During the American Revolutionary War, he was a lieutenant in the Green Mountain Boys under Maj. John Brown.

He was a member from Charlotte County of the New York State Assembly in 1778-79 and a member of the New York State Senate (Eastern D.) in 1779-80.

Around 1801 he moved to Waverly, Tioga County, New York. In 1828, Tozer, along with Piere Hyatt and Jerusha Wilcox, organized the Factoryville class in Waverly.
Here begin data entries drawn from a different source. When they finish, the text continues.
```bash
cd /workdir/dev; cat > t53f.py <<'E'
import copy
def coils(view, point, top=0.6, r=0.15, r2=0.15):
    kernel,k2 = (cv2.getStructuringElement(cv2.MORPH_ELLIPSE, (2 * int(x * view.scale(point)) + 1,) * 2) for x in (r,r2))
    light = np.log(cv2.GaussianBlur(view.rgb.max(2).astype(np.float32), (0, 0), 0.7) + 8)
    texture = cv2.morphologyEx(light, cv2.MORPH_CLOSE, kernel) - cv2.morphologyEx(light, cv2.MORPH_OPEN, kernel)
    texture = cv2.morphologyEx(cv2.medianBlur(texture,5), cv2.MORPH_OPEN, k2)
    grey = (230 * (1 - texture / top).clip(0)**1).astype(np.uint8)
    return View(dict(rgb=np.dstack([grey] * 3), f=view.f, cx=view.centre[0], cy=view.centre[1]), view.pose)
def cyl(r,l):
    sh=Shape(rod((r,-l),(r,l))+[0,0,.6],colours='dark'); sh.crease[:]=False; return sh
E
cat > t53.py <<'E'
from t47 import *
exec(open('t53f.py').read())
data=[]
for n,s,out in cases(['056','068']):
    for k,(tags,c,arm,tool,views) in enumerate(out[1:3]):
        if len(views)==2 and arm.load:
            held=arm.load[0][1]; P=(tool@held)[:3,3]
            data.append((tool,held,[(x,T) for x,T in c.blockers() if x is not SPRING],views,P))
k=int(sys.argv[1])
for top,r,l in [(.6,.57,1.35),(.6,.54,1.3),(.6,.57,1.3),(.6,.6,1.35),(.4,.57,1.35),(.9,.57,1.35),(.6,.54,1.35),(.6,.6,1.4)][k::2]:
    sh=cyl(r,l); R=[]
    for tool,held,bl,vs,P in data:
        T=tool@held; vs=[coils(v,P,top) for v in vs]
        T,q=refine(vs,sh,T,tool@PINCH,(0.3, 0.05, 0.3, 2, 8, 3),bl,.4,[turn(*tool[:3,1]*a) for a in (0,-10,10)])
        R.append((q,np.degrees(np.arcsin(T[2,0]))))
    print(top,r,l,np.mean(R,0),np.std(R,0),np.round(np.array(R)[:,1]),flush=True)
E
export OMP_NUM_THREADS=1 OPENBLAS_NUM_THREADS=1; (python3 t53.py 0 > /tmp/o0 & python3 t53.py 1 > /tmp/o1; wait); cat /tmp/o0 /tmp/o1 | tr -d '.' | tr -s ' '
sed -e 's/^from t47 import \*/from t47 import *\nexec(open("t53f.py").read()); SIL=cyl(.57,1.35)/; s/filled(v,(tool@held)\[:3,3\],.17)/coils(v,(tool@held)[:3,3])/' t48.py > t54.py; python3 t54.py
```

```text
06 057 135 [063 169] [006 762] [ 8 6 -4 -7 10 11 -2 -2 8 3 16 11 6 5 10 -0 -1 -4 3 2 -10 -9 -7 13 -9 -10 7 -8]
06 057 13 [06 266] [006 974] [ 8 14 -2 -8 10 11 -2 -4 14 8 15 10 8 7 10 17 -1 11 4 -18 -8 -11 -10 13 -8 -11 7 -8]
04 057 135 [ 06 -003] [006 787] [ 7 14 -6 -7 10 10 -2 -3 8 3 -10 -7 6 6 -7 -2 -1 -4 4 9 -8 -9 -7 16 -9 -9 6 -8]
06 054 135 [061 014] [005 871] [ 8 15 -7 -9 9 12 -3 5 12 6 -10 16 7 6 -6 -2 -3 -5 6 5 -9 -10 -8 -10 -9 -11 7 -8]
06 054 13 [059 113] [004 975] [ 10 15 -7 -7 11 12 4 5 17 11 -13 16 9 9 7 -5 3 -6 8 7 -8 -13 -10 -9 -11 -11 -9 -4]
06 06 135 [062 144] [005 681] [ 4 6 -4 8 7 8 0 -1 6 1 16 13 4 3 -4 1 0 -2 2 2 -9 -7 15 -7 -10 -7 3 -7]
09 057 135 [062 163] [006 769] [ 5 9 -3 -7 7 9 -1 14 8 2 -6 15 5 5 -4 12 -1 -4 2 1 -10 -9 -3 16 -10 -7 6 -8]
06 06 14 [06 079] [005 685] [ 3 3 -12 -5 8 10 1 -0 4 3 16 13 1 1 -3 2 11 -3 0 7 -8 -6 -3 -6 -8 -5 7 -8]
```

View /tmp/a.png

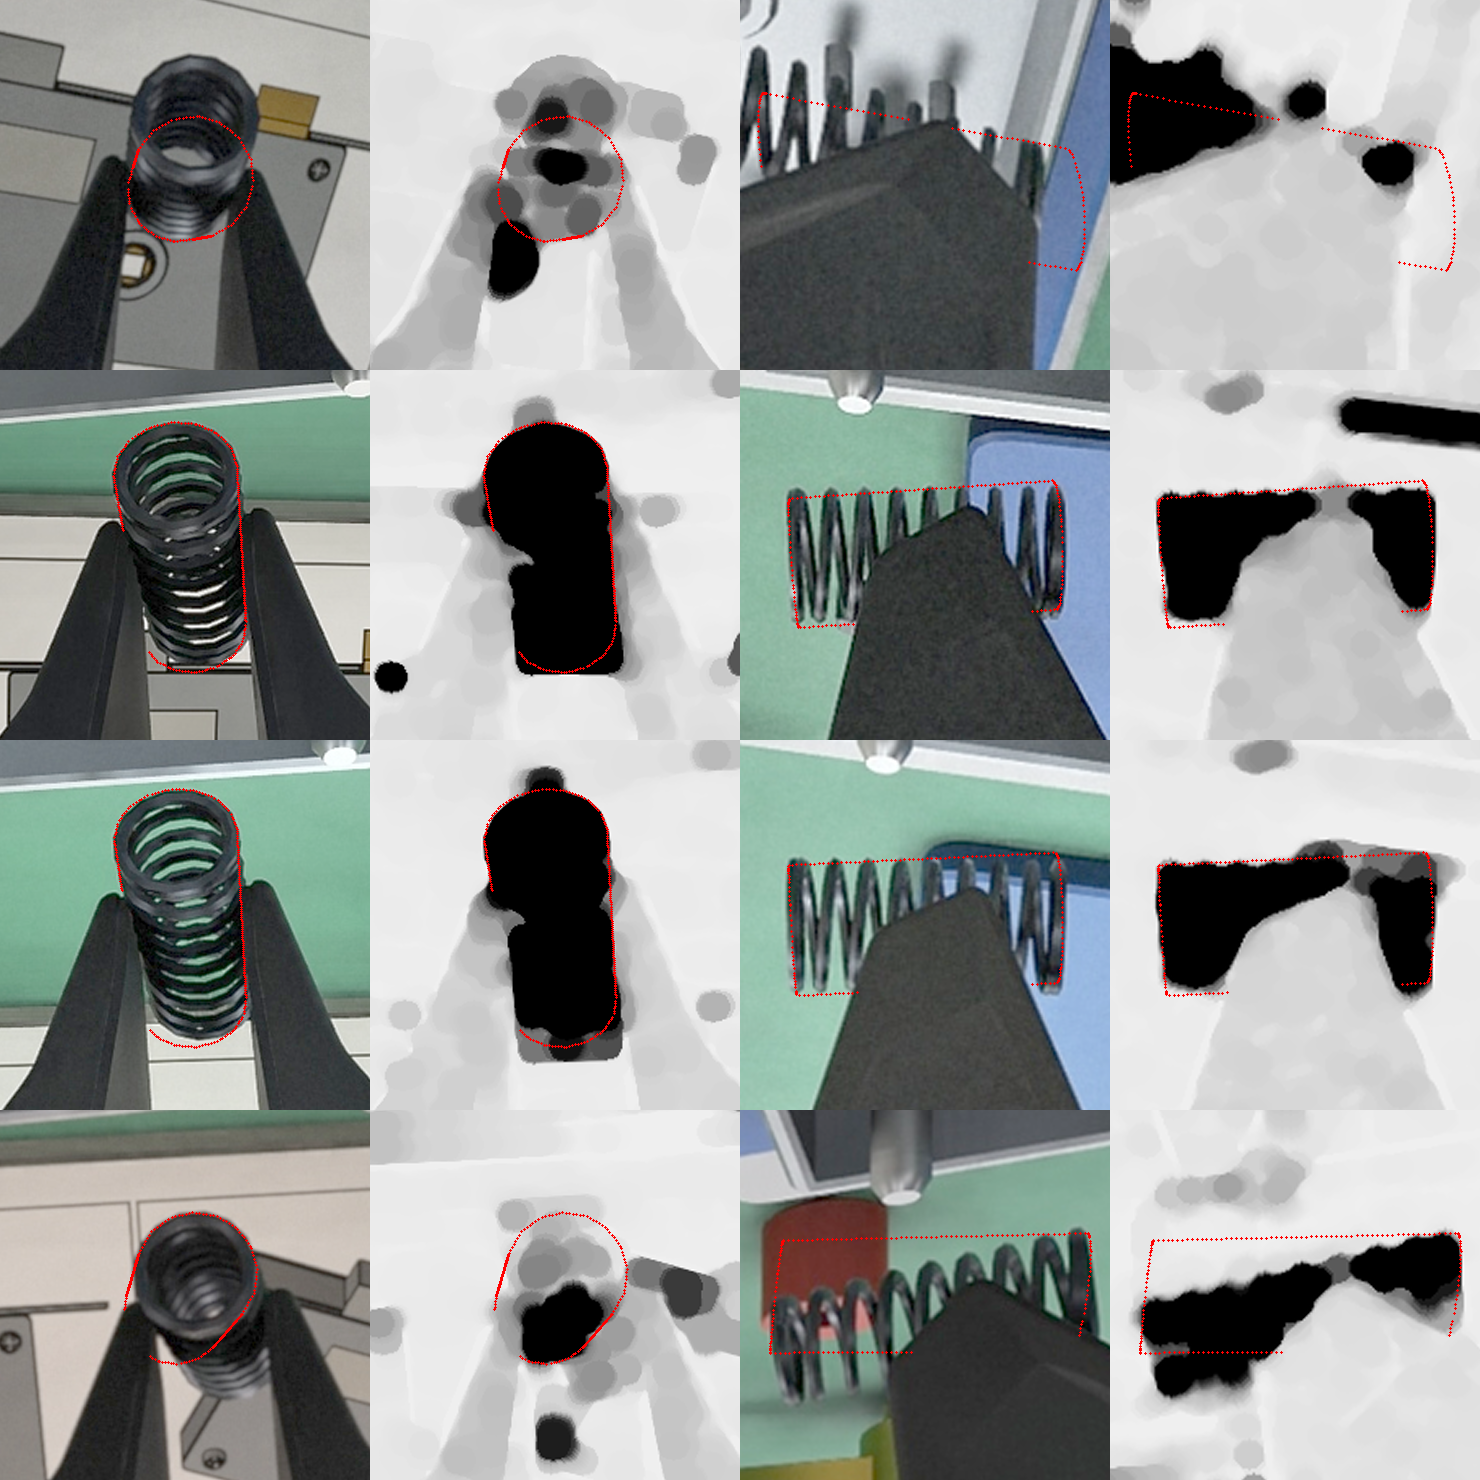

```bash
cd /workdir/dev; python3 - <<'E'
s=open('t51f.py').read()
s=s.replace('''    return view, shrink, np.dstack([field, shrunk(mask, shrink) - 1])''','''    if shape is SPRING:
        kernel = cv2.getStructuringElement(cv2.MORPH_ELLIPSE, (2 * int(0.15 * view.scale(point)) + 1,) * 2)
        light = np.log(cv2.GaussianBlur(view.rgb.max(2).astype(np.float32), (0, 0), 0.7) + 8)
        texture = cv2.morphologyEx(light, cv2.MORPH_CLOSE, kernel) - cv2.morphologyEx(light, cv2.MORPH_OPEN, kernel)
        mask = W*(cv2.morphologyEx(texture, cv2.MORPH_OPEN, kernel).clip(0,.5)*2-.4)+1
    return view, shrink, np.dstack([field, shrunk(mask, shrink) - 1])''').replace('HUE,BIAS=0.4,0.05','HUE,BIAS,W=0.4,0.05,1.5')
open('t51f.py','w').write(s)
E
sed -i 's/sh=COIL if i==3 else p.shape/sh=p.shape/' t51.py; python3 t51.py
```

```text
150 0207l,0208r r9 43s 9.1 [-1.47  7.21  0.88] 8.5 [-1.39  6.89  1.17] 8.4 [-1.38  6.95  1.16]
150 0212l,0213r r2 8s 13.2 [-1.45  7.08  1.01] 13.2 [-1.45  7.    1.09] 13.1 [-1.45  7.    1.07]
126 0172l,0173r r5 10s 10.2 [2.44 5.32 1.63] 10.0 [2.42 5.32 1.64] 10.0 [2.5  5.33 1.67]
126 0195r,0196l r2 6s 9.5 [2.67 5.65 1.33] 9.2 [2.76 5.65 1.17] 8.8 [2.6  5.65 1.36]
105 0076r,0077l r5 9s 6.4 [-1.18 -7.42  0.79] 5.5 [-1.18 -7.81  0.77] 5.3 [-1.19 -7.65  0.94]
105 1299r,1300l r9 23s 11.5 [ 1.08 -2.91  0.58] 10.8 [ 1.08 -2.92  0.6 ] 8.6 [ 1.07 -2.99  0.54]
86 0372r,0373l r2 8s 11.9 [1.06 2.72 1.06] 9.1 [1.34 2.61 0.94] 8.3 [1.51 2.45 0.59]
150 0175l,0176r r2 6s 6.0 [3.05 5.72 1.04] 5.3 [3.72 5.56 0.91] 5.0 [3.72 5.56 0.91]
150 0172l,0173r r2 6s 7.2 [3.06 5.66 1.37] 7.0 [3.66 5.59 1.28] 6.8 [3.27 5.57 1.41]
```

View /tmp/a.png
He was also a local preacher.

He died in 1833, and was buried at the Rest Cemetery in Sayre, Pennsylvania.

==Sources==
- Ancestors of Stephen Gregg Parker at Family Tree Maker
- Tri-Counties Genealogy & History by Joyce M. Tice
- The New York Civil List compiled by Franklin Benjamin Hough (pages 111 and 158; Weed, Parsons and Co., 1858) [name given as "Elishamer Towser" on page 158, and "Elishamer Towzer" on page 310]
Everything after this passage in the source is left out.